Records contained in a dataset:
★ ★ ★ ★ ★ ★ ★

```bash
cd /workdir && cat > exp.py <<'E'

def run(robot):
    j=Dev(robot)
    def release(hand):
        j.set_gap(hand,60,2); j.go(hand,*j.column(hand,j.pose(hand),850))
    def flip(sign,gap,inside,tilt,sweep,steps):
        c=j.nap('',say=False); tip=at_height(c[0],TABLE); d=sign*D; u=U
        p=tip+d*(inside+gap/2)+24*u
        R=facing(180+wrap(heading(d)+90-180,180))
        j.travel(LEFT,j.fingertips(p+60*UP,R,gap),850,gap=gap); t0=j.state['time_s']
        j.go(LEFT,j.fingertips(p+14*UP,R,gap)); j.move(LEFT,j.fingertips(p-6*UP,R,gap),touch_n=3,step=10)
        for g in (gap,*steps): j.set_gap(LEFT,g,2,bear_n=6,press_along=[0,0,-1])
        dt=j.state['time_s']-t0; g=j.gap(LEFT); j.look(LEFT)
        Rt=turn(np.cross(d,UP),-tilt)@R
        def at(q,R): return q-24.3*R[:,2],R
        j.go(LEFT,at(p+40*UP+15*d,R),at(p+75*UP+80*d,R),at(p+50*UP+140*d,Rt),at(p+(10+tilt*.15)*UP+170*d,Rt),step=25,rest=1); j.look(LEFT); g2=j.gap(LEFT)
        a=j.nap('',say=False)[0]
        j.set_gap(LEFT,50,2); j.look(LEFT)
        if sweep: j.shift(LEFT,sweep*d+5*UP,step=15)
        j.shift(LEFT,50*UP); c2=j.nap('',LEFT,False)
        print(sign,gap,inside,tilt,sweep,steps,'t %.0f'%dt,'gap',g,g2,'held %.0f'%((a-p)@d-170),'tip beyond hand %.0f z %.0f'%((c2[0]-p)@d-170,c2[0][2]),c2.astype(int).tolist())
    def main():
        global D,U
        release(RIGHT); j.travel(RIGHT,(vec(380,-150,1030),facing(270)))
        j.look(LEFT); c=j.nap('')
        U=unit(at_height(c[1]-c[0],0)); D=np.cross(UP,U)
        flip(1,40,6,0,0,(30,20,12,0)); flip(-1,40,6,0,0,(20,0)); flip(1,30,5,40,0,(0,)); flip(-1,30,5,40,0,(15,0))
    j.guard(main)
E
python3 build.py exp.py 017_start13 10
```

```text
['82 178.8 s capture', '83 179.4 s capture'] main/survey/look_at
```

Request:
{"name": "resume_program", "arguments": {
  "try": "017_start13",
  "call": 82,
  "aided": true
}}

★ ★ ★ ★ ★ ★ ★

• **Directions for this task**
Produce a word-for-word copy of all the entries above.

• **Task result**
```bash
cd /workdir && cat > exp.py <<'E'

def run(robot):
    j=Dev(robot)
    def release(hand):
        j.set_gap(hand,60,2); j.go(hand,*j.column(hand,j.pose(hand),850))
    def flip(sign,gap,inside,tilt,sweep,steps):
        c=j.nap('',say=False); tip=at_height(c[0],TABLE); d=sign*D; u=U
        p=tip+d*(inside+gap/2)+24*u
        R=facing(180+wrap(heading(d)+90-180,180))
        j.travel(LEFT,j.fingertips(p+60*UP,R,gap),850,gap=gap); t0=j.state['time_s']
        j.go(LEFT,j.fingertips(p+14*UP,R,gap)); j.move(LEFT,j.fingertips(p-6*UP,R,gap),touch_n=3,step=10)
        for g in (gap,*steps): j.set_gap(LEFT,g,2,bear_n=6,press_along=[0,0,-1])
        dt=j.state['time_s']-t0; g=j.gap(LEFT); j.look(LEFT)
        Rt=turn(np.cross(d,UP),-tilt)@R
        def at(q,R): return q-24.3*R[:,2],R
        j.go(LEFT,at(p+40*UP+15*d,R),at(p+75*UP+80*d,R),at(p+50*UP+140*d,Rt),at(p+(10+tilt*.15)*UP+170*d,Rt),step=25,rest=1); j.look(LEFT); g2=j.gap(LEFT)
        a=j.nap('',say=False)[0]
        j.set_gap(LEFT,50,2); j.look(LEFT)
        if sweep: j.shift(LEFT,sweep*d+5*UP,step=15)
        j.shift(LEFT,50*UP); c2=j.nap('',LEFT,False)
        print(sign,gap,inside,tilt,sweep,steps,'t %.0f'%dt,'gap',g,g2,'held %.0f'%((a-p)@d-170),'tip beyond hand %.0f z %.0f'%((c2[0]-p)@d-170,c2[0][2]),c2.astype(int).tolist())
    def main():
        global D,U
        release(RIGHT); j.travel(RIGHT,(vec(380,-150,1030),facing(270)))
        j.look(LEFT); c=j.nap('')
        U=unit(at_height(c[1]-c[0],0)); D=np.cross(UP,U)
        flip(1,40,6,0,0,(30,20,12,0)); flip(-1,40,6,0,0,(20,0)); flip(1,30,5,40,0,(0,)); flip(-1,30,5,40,0,(15,0))
    j.guard(main)
E
python3 build.py exp.py 017_start13 10
```

```text
['82 178.8 s capture', '83 179.4 s capture'] main/survey/look_at
```

Request:
{"name": "resume_program", "arguments": {
  "try": "017_start13",
  "call": 82,
  "aided": true
}}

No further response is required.